Cation-induced kinetic heterogeneity of the intron–exon recognition in single group II introns

• Published in: Proceedings of the National Academy of Sciences - PNAS Vol. 112; no. 11; pp. 3403 - 3408
• Main Authors: Kowerko, Danny, König, Sebastian L. B., Skilandat, Miriam, Kruschel, Daniela, Hadzic, Mélodie C. A. S., Cardo, Lucia, Sigel, Roland K. O.
• Format: Journal Article
• Language: English
• Published: United States National Academy of Sciences 17.03.2015; National Acad Sciences
• Subjects: Base Sequence; Binding Sites; Biological Sciences; Cations, Divalent - pharmacology; Energy; Exons - genetics; Experiments; Fluorescence Resonance Energy Transfer; Introns - genetics; Kinetics; Magnesium - metabolism; Magnetic Resonance Spectroscopy; Models, Biological; Molecular Sequence Data; Molecules; Ribonucleic acid; Ribozymes; RNA; RNA, Catalytic - chemistry; RNA, Catalytic - genetics; Saccharomyces cerevisiae - metabolism; RNA folding; NMR; smFRET; metal ions; heterogeneity
• ISSN: 0027-8424; 1091-6490
• DOI: 10.1073/pnas.1322759112

RNA is commonly believed to undergo a number of sequential folding steps before reaching its functional fold, i.e., the global minimum in the free energy landscape.

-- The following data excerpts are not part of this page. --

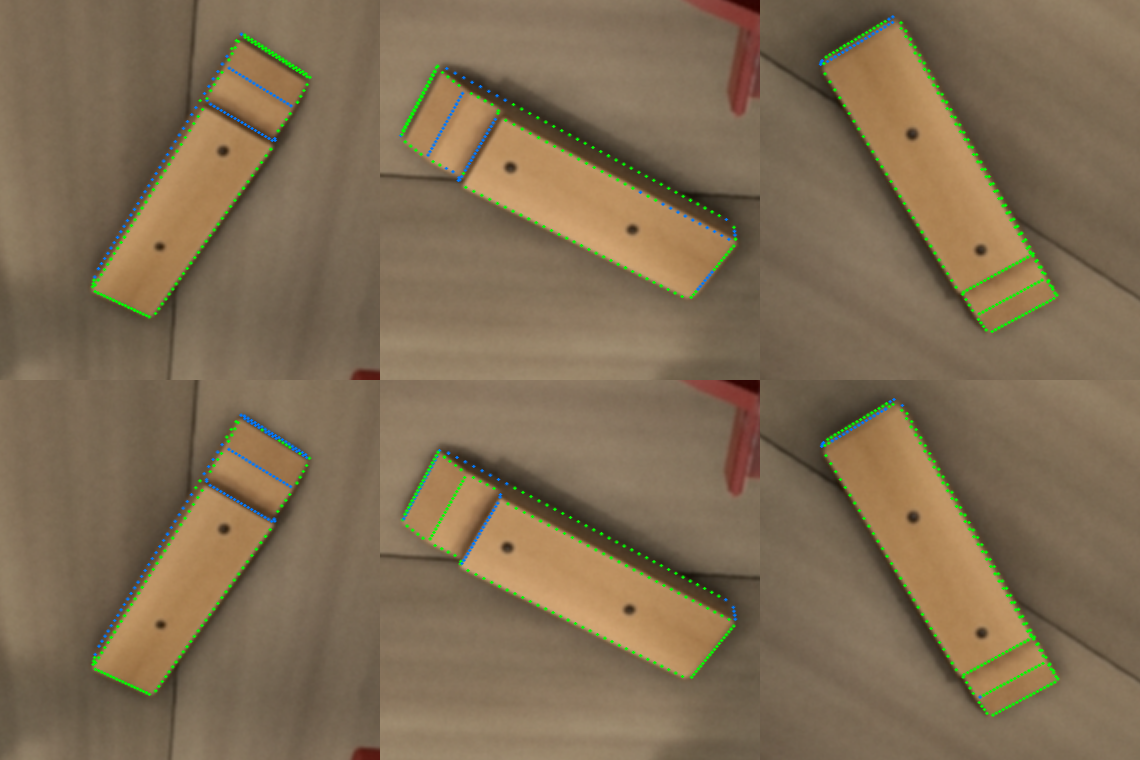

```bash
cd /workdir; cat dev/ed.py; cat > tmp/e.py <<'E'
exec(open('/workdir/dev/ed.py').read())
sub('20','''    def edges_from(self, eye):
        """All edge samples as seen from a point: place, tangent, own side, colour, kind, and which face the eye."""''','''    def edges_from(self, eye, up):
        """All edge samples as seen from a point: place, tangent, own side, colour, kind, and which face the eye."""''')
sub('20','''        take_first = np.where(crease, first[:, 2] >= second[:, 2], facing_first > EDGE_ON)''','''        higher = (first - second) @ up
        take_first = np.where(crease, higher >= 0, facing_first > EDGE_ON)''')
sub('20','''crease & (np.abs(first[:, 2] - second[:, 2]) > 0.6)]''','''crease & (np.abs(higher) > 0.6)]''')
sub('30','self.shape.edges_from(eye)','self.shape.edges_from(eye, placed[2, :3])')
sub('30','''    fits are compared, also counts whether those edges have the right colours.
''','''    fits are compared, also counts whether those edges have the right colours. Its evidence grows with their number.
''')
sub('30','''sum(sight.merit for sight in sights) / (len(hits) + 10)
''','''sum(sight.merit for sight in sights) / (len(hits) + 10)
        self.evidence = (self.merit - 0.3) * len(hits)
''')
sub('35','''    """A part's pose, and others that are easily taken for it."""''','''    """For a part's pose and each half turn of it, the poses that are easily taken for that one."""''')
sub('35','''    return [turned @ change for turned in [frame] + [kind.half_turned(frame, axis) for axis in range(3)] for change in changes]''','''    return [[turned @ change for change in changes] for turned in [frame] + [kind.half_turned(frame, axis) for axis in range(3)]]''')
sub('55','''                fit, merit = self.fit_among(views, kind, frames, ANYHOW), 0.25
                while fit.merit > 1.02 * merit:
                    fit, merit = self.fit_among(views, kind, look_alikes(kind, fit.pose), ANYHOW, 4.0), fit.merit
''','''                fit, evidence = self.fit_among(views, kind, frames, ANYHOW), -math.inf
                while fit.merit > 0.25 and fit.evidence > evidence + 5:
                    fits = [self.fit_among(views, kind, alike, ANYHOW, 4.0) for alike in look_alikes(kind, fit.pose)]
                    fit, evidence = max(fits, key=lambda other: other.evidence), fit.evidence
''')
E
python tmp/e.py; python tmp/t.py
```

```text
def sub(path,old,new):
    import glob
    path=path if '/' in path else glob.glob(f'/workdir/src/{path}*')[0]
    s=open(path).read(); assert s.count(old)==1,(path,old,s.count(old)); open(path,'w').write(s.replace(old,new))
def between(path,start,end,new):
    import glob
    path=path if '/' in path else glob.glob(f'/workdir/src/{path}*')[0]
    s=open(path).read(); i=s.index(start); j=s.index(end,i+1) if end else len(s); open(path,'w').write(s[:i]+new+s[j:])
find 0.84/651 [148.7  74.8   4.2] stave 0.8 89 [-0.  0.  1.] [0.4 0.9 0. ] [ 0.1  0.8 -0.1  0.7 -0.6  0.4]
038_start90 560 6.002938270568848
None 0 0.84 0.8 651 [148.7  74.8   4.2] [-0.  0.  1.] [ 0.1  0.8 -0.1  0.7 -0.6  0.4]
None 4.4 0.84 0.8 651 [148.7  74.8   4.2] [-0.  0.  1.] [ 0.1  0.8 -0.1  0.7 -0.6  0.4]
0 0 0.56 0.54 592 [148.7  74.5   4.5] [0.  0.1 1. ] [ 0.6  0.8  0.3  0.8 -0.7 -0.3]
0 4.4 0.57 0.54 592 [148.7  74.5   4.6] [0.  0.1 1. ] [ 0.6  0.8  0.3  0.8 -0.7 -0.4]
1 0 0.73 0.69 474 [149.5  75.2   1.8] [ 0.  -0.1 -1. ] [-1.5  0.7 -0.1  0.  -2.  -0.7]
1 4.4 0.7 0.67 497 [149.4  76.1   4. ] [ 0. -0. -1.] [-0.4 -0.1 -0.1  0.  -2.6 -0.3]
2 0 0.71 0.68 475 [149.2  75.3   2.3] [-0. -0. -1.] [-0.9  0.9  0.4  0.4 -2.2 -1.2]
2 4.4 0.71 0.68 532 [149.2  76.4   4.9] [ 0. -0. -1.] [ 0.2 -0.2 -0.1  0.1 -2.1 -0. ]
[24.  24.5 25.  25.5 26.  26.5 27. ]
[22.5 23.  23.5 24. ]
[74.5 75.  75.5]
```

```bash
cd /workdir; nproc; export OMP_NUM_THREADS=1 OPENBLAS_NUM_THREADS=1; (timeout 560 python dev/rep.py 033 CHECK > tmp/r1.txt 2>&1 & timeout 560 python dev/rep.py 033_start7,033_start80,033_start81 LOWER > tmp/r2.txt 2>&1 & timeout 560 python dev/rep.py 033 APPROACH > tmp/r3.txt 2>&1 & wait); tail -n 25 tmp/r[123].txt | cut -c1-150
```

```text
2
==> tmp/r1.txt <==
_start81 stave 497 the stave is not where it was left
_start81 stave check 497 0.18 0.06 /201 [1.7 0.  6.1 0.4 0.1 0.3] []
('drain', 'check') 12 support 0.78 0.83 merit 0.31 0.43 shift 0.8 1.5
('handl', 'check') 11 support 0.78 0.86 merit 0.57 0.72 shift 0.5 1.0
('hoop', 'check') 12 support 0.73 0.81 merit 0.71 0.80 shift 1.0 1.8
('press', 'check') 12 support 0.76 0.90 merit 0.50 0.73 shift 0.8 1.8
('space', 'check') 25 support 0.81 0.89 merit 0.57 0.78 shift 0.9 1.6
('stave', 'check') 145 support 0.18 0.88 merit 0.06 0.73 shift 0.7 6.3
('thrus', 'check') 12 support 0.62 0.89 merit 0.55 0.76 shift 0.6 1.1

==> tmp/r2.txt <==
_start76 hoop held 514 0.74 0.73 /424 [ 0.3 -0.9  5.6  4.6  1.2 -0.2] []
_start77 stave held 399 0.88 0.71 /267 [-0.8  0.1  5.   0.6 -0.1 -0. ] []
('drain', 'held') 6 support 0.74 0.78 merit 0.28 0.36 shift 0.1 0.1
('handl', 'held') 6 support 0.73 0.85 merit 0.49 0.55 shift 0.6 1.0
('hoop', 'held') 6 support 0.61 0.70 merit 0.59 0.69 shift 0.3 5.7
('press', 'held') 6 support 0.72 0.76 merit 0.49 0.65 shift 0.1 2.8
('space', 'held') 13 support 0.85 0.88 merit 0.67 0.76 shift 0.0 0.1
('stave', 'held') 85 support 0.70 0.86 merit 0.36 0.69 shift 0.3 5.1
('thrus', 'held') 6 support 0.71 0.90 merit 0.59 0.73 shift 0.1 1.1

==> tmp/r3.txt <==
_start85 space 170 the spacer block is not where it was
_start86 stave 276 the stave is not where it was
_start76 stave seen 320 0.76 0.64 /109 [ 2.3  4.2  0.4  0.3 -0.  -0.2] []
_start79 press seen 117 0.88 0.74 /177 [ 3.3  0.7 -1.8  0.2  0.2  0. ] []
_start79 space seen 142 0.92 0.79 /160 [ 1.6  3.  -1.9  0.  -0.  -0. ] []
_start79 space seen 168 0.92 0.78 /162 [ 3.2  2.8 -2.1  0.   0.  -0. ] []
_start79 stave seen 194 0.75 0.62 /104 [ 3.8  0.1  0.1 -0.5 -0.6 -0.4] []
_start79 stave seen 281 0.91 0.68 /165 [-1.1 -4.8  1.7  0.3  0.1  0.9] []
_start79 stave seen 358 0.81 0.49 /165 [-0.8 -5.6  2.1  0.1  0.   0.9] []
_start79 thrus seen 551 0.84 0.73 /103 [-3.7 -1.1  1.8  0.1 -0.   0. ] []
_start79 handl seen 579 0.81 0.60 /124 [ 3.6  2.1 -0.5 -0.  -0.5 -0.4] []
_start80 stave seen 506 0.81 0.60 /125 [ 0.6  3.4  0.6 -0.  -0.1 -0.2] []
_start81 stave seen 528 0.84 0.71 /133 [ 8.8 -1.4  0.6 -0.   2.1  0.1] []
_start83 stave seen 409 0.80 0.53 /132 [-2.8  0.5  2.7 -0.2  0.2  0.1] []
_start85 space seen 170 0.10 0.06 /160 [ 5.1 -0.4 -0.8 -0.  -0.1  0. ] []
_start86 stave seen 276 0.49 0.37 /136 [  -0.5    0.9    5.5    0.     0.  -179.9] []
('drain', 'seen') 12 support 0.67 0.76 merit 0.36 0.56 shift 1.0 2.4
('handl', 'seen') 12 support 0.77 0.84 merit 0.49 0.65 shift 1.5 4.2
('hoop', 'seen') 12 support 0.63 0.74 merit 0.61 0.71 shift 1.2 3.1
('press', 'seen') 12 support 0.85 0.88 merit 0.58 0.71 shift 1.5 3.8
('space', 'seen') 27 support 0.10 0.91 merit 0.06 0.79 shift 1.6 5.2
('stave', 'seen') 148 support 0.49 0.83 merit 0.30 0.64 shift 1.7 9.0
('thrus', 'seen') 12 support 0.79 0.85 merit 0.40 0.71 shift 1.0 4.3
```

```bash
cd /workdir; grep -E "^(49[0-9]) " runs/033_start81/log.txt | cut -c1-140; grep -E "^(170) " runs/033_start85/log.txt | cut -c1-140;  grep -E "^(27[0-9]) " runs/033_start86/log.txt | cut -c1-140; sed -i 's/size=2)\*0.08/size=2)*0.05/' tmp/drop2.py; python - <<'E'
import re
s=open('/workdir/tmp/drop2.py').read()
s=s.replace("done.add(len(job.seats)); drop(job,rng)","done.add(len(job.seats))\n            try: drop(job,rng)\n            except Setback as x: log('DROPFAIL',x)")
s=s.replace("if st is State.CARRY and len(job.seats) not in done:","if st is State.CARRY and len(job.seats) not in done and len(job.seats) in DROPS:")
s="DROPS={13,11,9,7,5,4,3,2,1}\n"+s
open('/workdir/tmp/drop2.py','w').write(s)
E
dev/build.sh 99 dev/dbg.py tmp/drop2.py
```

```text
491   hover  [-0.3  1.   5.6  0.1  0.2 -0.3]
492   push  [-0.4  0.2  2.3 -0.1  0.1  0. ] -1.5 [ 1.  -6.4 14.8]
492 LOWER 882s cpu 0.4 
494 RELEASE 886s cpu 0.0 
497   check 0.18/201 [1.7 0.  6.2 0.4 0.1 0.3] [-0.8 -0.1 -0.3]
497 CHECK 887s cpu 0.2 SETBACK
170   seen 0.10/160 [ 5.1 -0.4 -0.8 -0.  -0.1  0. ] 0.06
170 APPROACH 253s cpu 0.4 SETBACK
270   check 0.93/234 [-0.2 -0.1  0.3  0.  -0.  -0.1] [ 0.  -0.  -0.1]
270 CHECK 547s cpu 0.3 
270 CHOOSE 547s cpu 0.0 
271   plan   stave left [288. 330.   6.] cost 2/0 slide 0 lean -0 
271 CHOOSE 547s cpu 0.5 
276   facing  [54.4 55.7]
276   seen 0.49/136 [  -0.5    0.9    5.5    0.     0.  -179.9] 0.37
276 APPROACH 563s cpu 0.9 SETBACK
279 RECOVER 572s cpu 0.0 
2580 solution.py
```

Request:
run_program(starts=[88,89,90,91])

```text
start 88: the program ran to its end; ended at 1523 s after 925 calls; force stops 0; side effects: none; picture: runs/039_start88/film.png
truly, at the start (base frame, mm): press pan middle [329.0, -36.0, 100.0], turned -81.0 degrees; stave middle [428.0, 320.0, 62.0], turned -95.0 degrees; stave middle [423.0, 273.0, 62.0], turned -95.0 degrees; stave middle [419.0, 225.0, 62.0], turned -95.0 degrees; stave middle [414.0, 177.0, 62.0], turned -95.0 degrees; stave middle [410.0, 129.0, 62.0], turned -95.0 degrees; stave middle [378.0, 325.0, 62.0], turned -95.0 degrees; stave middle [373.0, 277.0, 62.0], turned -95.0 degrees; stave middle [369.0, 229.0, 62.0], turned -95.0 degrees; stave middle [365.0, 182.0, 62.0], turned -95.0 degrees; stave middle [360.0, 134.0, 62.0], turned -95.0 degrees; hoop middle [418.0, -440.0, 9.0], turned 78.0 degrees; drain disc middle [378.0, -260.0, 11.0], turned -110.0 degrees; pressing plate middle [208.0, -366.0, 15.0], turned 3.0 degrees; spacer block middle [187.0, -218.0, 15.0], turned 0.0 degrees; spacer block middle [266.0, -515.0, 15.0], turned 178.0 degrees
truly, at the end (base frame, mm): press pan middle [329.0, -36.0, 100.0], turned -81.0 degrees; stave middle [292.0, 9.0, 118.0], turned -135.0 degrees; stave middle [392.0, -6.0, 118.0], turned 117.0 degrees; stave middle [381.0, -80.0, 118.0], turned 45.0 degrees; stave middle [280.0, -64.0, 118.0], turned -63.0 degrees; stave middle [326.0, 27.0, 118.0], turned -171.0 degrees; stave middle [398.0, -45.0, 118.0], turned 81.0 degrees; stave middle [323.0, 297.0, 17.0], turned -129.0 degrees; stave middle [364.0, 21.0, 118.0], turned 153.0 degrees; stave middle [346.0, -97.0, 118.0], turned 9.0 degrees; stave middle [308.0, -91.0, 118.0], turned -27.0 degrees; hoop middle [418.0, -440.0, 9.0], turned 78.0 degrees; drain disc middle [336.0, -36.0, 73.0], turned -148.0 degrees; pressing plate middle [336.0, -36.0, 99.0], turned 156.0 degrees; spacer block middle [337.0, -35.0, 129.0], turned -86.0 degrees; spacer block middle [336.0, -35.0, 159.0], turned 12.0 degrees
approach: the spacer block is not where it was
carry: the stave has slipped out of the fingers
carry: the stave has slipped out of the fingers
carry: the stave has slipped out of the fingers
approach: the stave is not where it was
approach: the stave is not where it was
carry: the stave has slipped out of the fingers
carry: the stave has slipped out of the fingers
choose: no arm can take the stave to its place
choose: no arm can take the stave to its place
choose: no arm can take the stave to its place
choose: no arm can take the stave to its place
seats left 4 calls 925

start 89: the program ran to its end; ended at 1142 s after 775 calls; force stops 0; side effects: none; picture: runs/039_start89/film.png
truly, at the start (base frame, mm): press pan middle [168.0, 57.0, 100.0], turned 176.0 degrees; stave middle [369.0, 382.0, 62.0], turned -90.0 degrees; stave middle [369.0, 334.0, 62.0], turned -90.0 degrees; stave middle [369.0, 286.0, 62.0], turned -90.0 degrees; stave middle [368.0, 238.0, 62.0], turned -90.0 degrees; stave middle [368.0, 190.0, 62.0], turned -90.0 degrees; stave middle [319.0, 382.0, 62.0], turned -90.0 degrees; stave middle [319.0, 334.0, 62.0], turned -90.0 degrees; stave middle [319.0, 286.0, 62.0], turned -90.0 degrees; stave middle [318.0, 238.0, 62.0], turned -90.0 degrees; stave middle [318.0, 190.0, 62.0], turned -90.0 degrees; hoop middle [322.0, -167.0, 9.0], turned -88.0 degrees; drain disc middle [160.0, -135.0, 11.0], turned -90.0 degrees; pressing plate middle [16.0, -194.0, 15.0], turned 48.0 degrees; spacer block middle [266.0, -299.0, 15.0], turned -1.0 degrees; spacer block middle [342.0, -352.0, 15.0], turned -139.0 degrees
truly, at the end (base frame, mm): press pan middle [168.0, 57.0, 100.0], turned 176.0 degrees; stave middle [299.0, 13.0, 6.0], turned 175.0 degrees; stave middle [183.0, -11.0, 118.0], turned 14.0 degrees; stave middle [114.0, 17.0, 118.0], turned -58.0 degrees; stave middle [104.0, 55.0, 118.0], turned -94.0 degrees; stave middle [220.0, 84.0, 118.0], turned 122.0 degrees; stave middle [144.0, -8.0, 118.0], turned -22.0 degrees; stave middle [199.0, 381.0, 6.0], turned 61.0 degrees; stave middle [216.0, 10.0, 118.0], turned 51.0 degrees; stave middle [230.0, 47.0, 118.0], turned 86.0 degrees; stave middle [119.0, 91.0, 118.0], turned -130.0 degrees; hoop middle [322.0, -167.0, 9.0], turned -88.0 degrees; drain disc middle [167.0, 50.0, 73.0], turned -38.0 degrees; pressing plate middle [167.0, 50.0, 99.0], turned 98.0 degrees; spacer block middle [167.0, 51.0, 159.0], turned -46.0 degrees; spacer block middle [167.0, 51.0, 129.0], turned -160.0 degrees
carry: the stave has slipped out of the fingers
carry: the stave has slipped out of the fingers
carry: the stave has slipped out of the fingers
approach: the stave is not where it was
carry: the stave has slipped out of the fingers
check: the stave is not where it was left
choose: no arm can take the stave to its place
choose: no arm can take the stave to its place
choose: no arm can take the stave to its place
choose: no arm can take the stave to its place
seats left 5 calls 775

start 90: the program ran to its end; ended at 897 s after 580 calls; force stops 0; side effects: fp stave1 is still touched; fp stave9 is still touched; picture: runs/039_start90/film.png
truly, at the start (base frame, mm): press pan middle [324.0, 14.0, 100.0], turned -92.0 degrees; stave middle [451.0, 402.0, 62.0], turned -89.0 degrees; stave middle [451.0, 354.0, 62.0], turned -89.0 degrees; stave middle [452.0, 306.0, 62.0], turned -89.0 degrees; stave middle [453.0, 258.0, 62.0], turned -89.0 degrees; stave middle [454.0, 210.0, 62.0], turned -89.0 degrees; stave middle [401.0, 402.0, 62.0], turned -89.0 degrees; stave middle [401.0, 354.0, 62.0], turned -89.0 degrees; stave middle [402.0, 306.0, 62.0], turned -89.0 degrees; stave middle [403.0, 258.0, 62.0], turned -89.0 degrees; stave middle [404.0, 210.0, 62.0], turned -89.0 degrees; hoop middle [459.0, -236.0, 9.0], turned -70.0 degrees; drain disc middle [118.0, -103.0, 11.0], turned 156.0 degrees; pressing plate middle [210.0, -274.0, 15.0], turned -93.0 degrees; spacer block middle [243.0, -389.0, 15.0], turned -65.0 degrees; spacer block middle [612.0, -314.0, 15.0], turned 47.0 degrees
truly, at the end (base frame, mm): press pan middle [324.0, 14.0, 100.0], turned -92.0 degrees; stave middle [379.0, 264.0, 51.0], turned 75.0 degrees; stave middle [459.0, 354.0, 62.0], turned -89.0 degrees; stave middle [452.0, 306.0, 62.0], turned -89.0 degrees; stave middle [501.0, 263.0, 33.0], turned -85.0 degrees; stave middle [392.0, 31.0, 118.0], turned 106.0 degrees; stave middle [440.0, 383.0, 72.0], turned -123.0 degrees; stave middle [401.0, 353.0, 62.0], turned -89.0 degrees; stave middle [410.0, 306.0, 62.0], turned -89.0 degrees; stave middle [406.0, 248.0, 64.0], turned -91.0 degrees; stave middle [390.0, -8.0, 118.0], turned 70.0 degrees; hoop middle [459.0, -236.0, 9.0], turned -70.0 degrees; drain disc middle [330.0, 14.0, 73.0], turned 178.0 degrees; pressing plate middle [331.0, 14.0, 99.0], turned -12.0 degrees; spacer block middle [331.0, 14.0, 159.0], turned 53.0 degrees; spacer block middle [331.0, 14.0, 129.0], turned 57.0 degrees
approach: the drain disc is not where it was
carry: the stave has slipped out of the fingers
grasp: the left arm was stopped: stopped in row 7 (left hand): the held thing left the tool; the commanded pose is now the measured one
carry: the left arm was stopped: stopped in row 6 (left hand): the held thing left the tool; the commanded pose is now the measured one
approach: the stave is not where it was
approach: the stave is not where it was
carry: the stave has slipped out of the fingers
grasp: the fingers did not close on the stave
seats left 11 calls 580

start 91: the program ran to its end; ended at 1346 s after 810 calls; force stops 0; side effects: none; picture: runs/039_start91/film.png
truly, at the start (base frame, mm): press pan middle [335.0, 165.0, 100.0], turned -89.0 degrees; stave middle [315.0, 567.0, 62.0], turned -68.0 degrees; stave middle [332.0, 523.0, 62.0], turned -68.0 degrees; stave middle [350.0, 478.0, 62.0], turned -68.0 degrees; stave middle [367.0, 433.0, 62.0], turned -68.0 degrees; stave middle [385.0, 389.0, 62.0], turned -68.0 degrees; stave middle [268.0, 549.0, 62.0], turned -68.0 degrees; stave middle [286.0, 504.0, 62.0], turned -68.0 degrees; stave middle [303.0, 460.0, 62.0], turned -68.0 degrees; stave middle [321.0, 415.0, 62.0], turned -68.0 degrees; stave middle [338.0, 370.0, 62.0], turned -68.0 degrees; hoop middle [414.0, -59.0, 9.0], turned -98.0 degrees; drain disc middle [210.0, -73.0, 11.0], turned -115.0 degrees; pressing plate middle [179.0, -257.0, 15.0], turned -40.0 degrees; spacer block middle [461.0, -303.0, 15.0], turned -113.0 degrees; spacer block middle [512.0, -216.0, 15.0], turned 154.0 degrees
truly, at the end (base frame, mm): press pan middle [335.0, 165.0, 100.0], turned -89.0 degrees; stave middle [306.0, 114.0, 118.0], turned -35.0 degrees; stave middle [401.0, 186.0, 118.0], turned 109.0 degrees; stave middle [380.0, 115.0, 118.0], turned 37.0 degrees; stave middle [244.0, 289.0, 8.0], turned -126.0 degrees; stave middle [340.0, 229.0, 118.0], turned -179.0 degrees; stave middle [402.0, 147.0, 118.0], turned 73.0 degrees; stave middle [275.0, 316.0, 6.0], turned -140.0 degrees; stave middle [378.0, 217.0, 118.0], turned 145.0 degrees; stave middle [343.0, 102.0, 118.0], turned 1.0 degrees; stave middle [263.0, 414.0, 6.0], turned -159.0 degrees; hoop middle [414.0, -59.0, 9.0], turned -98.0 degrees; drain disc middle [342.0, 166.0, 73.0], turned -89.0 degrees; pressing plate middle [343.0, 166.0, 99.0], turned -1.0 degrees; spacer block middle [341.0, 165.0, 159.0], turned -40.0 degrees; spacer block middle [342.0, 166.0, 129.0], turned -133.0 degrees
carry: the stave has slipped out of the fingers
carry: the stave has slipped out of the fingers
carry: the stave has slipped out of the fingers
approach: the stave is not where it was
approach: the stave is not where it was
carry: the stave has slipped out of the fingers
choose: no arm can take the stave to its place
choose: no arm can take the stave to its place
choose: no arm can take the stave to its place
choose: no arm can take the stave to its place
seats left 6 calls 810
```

However, there is accumulating evidence that several functional conformations are often in coexistence, corresponding to multiple (local) minima in the folding landscape. Here we use the 5′-exon–intron recognition duplex of a self-splicing ribozyme as a model system to study the influence of Mg ²⁺ and Ca ²⁺ on RNA tertiary structure formation. Bulk and single-molecule spectroscopy reveal that near-physiological M ²⁺ concentrations strongly promote interstrand association. Moreover, the presence of M ²⁺ leads to pronounced kinetic heterogeneity, suggesting the coexistence of multiple docked and undocked RNA conformations. Heterogeneity is found to decrease at saturating M ²⁺ concentrations. Using NMR, we locate specific Mg ²⁺ binding pockets and quantify their affinity toward Mg ²⁺. Mg ²⁺ pulse experiments show that M ²⁺ exchange occurs on the timescale of seconds. This unprecedented combination of NMR and single-molecule Föéörster resonance energy transfer demonstrates for the first time to our knowledge that a rugged free energy landscape coincides with incomplete occupation of specific M ²⁺ binding sites at near-physiological M ²⁺ concentrations. Unconventional kinetics in nucleic acid folding frequently encountered in single-molecule experiments are therefore likely to originate from a spectrum of conformations that differ in the occupation of M ²⁺ binding sites. Significance RNAs are involved in numerous aspects of cellular metabolism, and correct folding is crucial for their functionality. Folding of single RNA molecules can be followed by single-molecule spectroscopy. Surprisingly, it has been found that chemically identical RNA molecules do often not behave identically. The molecular origin of this heterogeneity is difficult to rationalize and the subject of ongoing debate. By combining single-molecule spectroscopy with NMR, we show that heterogeneity is likely to stem from a subset of microscopically different RNA structures that differ with regard to the occupation of divalent metal ion binding sites.